Politics

White House correspondent Mark Landler on Obama, Clinton, Sanders and Trump

15:08 pm on 9 May 2016

According to New York Times White House correspondent Mark Landler, two words describe the relationship between US president Barack Obama and his former Secretary of State (who now wants his job)… it’s complicated.

It is never easy when formal rivals join the same team, and Landler saw the tension first-hand while covering the State Department during Clinton's time as Secretary of State.

In his new book Alter Egos: Hillary Clinton, Barack Obama, and the Twilight Struggle Over American Power Landler reveals how the president and his chief diplomat – whose views of America's role in the world are often opposing - worked together.

Jesse Mulligan talks with Mark Landler

Read an edited snapshot of their conversation:

Why did Obama offer Hillary Clinton this job and why did she take it?

Mark Landler: Well, he had a couple of reasons. One was when he was elected, if you remember, the country was in the midst of a fairly terrible financial crisis and a recession that was verging on a depression. And he knew that he was going to have very little time in his first year, at least, to devote to foreign policy and travelling the world. He had also come in after eight years of George W Bush when our relationships with many of our allies and other countries were at a really low point.

So he was looking for a very high-visibility person who had her own stature, in this case Hillary Clinton, to basically  go around the world and mend a lot of fences and rebuild the US's reputation at a time when he really couldn’t do it himself because he was so preoccupied at home. And then beyond that, by naming his chief political rival as a member of his own cabinet, he effectively took her out of the mix for a challenge four years later. She would have been a very major opposition voice in his own party had he left her in the senate.

So there was sort of a political reason and a strategic reason. On her part I think it was as simple as she still had ambitions for higher office and he thought that being Secretary of State would remove her from the political fray, but give her a very high-profile position. I think the prospect of going back to the Senate after an unsuccessful presidential bid has, generally, been an unhappy thing for people who’ve done it. John McCain went back after losing to Barack Obama in 2008 and, by all accounts, had a very rough few years.

There were colourful moments, with the two of them working together. Can you tell us what happened at the Copenhagen Climate Summit?

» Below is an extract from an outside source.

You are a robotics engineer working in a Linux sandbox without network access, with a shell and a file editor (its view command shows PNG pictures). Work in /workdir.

Mark Landler: This was an occasion in December 2009… and this meeting went very badly. There was a great disagreement. The developing economies – China, India, South Africa – were just simply not willing to make the kind of commitments that Europe and the US were seeking from them. So [Hillary]Clinton had gone rather reluctantly to this meeting and as soon as he got there she realised it was a disaster. So she called back to the White House and asked President Obama to get on a plane and come.

His aides didn’t want him to go, because they thought it was a loser and they basically thought he was diverting himself from important work at home. Be he flew out and got there, and the two of them holed up in a coffee shop and she briefed him on what was going on.

Then he decided that the thing to do was to confront these developing economies directly. As it happened, they were all meeting in a conference room down a long hallway. They didn't want the US to be in the room, in fact, they had locked the door and were meeting themselves.

[So] Clinton and the president marched off down in the direction of that conference room. When they got there a Chinese security agent was waving them away. And Obama basically just gate-crashed, walked right into the room in the middle of the meeting and said to the Prime Minister of China “Mr Wen, can we talk?”

And the two of them sat down and over the course of 45 minutes negotiated an agreement that in hindsight looked rather weak, but at least it saved this summit meeting from total collapse… It was an important moment for the two of them because it was the first time they’d really been in the trenches together working on a major diplomatic problem. And I think they emerged from this experience with more trust in each other and more of an appreciation of each other’s personal style.

Why do so many voters dislike Hillary Clinton?

Mark Landler:  It's partly the accumulation of 25 years of negative stories about her. It’s partly the persistent feeling that she isn’t quite on the level. It’s partly the fact that she has racked up a huge amount of money spending to banks like Goldman Sachs. It’s partly the recent scandal you may have heard about involving her email account, where she did all her email on a personal account in a server that she housed in the basement of her home in New York, rather than the State Department system – which fuels the suspicion on the part of many people that she’s not quite transparent and trustworthy.

These are issues that she’s wrestled with as long as she’s been a public figure – so we’re talking 20 or 25 years.

Under the onslaught of negative advertising and criticism from either Bernie Sanders, or certainly Donald Trump, in the coming months it constantly drives home these messages. The only thing she has going for her is that Donald Trump has even higher unfavourables than she does.